Im Folgenden weißt StRin Dr. Hackl darauf hin, dass die Erstellung eines Abschlussberichtes über das Projekt bis zum 31.05.2022 geplant sei. Zu dem Zeitpunkt sei der Doppelhaushalt 2022/2023 aber schon verabschiedet. Die Stadträtin regt deshalb eine frühzeitigere Berichterstattung rechtzeitig vor den Haushaltsplanberatungen 2022/2023 an, um im Rahmen der Etatberatungen gegebenenfalls über eine weitere kommunale Förderung des Projektes entscheiden zu können. BM Wölfle dankt der Stadträtin für den Hinweis, den man berücksichtigen werde.
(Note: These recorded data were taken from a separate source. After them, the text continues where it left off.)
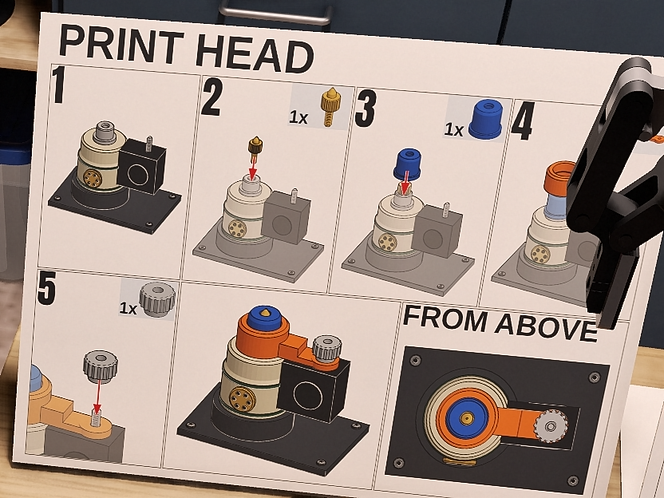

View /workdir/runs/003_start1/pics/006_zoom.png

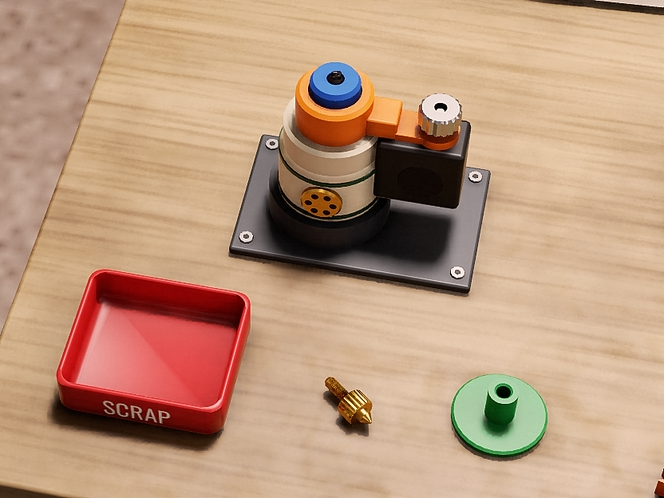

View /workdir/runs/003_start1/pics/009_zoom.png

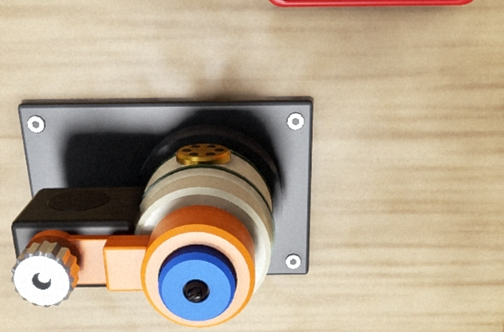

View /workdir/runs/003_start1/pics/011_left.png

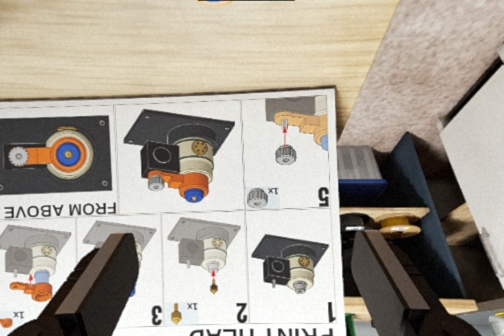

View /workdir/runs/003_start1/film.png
Gegenüber StR Adler erläutert Herr Ohm, die Zahl von 6.000 Migrantinnen und Migranten, die man im Rahmen des Projektes erreichen wolle, sei eine an den Kapazitäten der Projektbeteiligten bemessene Prognose. Er gehe aber davon aus, dass die tatsächliche Zahl der hilfebedürftigen Menschen noch höher sei.
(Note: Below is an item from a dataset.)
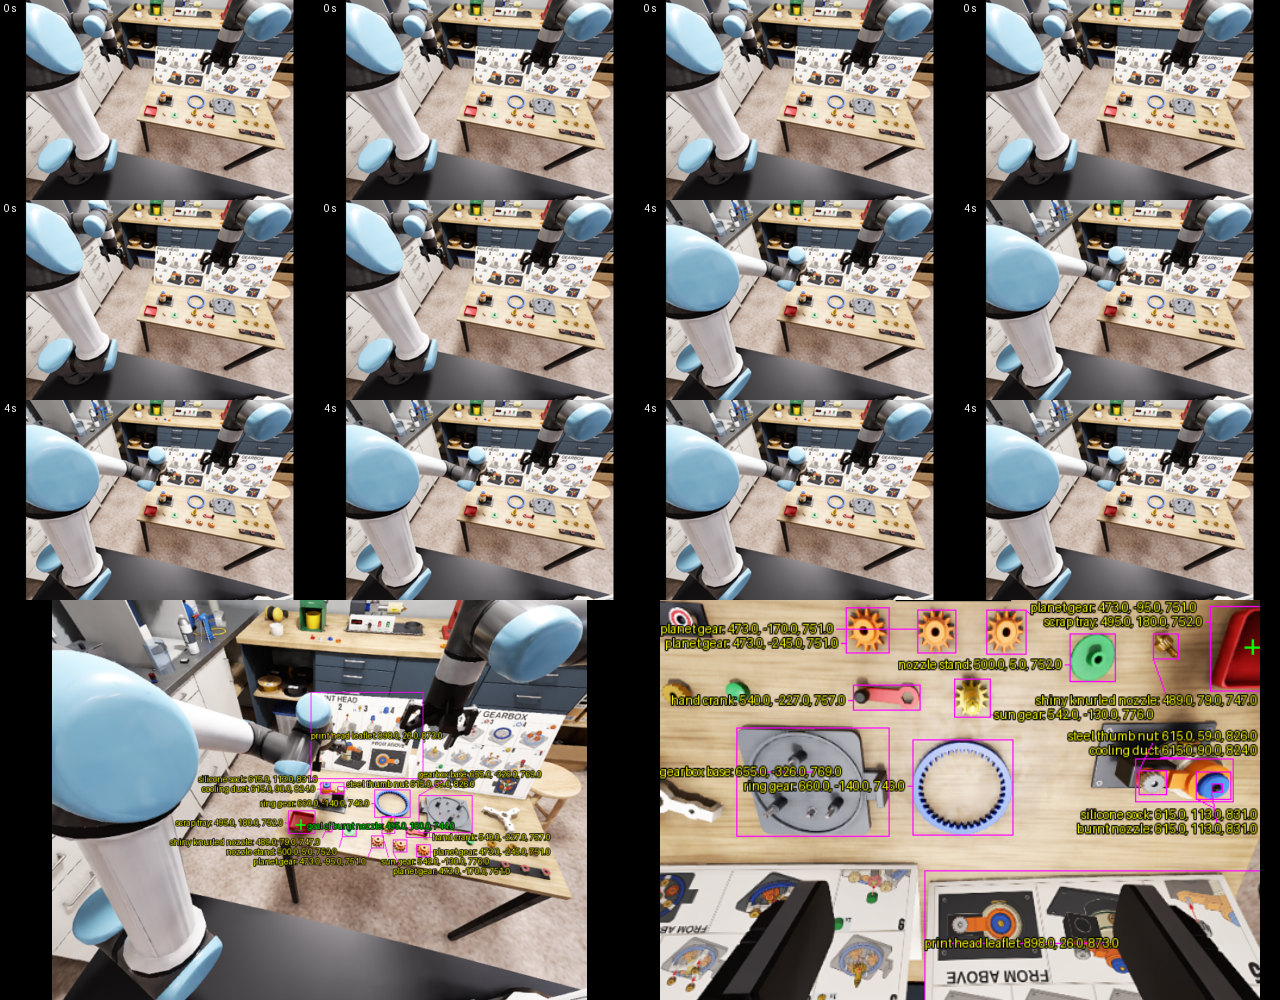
Von StR Dr. Fiechtner wird das Projekt Gesundheitslotsen für Migrantinnen und Migranten kritisiert. Der Stadtrat sieht keine Notwendigkeit für dieses Vorhaben und bemängelt, dass hierfür abermals Steuergelder verschwendet würden. Seiner Ansicht nach, dürfe die kommunale Hand nicht immerzu in Vorleistung treten. Beim Thema Integration gebe es auch eine "Holpflicht" der Migranten, so StR Dr. Fiechtner. Man dürfe den Menschen nicht alle Schwierigkeiten abnehmen, dies wäre nach Ansicht des Stadtrats ansonsten kontraproduktiv für die Integration und würde integrationshemmendes Verhalten fördern. Anstatt für viel Geld die Gesundheitslotsen auszubilden, sollte man die Migrantinnen und Migranten dazu motivieren, eigene Anstrengungen zu unternehmen oder auf Nachbarschaftshilfe zurückzugreifen.
Ferner erklärt StR Dr. Fiechtner, die Vermittlung von gesundheitsförderlichen Verhaltensweisen und deren praktischer Umsetzung im Alltag sei seiner Ansicht nach Aufgabe von Medizinern und würde die ehrenamtlichen Gesundheitslotsen, die mitunter medizinfremd seien, überfordern. Darauf entgegnet Herr Ohm, er betrachte Gesundheitsförderung als eine gesamtgesellschaftliche Aufgabe, bei der nicht nur die Ärzteschaft, sondern auch die Verwaltung, Vereine, gesellschaftliche Organisationen und Institutionen mitwirken müssten.

Anschließend bedankt sich Herr Ohm für die überwiegend positiven Äußerungen der Ratsmitglieder zum geplanten Projekt. Er betont noch einmal, dass man ein "lebendiges" Projekt anstrebe und eng mit den verschiedenen Vereinen, Organisationen und den Ehrenamtlichen kooperieren wolle, um das Konzept weiterzuentwickeln. Aus den Erfahrungen der Gesundheitslotsen erhoffe man sich ein besseres Verständnis über das Leben der Migrantinnen und Migranten und ihre speziellen Bedürfnisse in Bezug auf Gesundheit und Gesundheitsförderung zu erlangen. Herr Ohm erklärt weiter, dass die Projektplaner zahlreiche Schnittstellen auch zu anderen Projekten im Jugendhilfebereich oder im sozialen Bereich vermuten.

Danach stellt BM Wölfle fest:

Der Sozial- und Gesundheitsausschuss stimmt dem Beschlussantrag bei 1 Gegenstimme mehrheitlich zu.